The National Commission recommended “creative Federal assistance” to enhance the virtues of a decentralized, state administered program. A key element of the assistance was to be a 1975 review of the state’s record of compliance with the 19 essential recommendations, which would culminate in Federal mandates enacted by Congress if necessary to guarantee state compliance with these essential recommendations. The National Commission members rejected federalization of state workers’ compensation programs, such as the preemption of state safety programs contained in the OSHAct. Instead, the 18 members unanimously recommended the enactment of federal standards if necessary to achieve compliance with the 19 essential recommendations.

Federal standards were never enacted by Congress, in part because states improved their laws in the 1970s. However, the average compliance score among the states with the 19 essential recommendations never exceeded 12.9 from 1972 to 2004, when the Department of Labor stopped tracking the progress or lack thereof.

There is extremely sparse contemporary evidence on the status of workers’ compensation benefit adequacy.
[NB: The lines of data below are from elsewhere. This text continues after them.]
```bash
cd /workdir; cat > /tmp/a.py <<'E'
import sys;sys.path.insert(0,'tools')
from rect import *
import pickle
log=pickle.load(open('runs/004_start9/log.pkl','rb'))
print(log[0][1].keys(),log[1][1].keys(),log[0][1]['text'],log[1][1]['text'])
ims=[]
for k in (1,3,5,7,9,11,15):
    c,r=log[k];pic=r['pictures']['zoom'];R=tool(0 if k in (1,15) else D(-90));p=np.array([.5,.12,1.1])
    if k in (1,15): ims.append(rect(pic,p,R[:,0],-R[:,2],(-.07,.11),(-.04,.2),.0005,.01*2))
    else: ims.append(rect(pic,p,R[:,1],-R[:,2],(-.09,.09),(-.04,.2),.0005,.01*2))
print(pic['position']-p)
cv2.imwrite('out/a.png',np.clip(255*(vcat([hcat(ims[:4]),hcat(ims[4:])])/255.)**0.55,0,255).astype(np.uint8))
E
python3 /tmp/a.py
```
As Professor Burton’s 2013 Report indicated, the Department of Labor no longer tracks workers’ compensation benefit adequacy as measured by state compliance with the 19 essential recommendations.  H. Allan Hunt, a researcher at the W.E. Upjohn Institute, provided a benefit adequacy update in a 2014 Research Newsletter. Perhaps the most striking aspect of the newsletter is that it can point to only three benefit studies of state workers’ compensation systems’ benefit adequacy that have been conducted since 2000. He also expressed surprise that more adequacy studies had not been conducted since he had personally conducted a study in 2004. Each of these studies reflects that benefit levels are more nearly adequate in connection with short term injuries and become more inadequate with the duration of an injury.

A 2014 study in the Journal of Industrial Medicine, Using Linked Federal and State Data to Study the Adequacy of Workers’ Compensation Benefits, concludes:

Earnings losses after an injury are highly persistent, even for comparatively minor injuries. Income benefits replace a smaller fraction of those losses than previously believed.

Given the paucity of studies on benefit adequacy it seems fair to say that little empirical attention has been paid to the issue by either government or private industry. Accordingly, lawsuits based on theories of alleged benefit inadequacy should be expected to continue.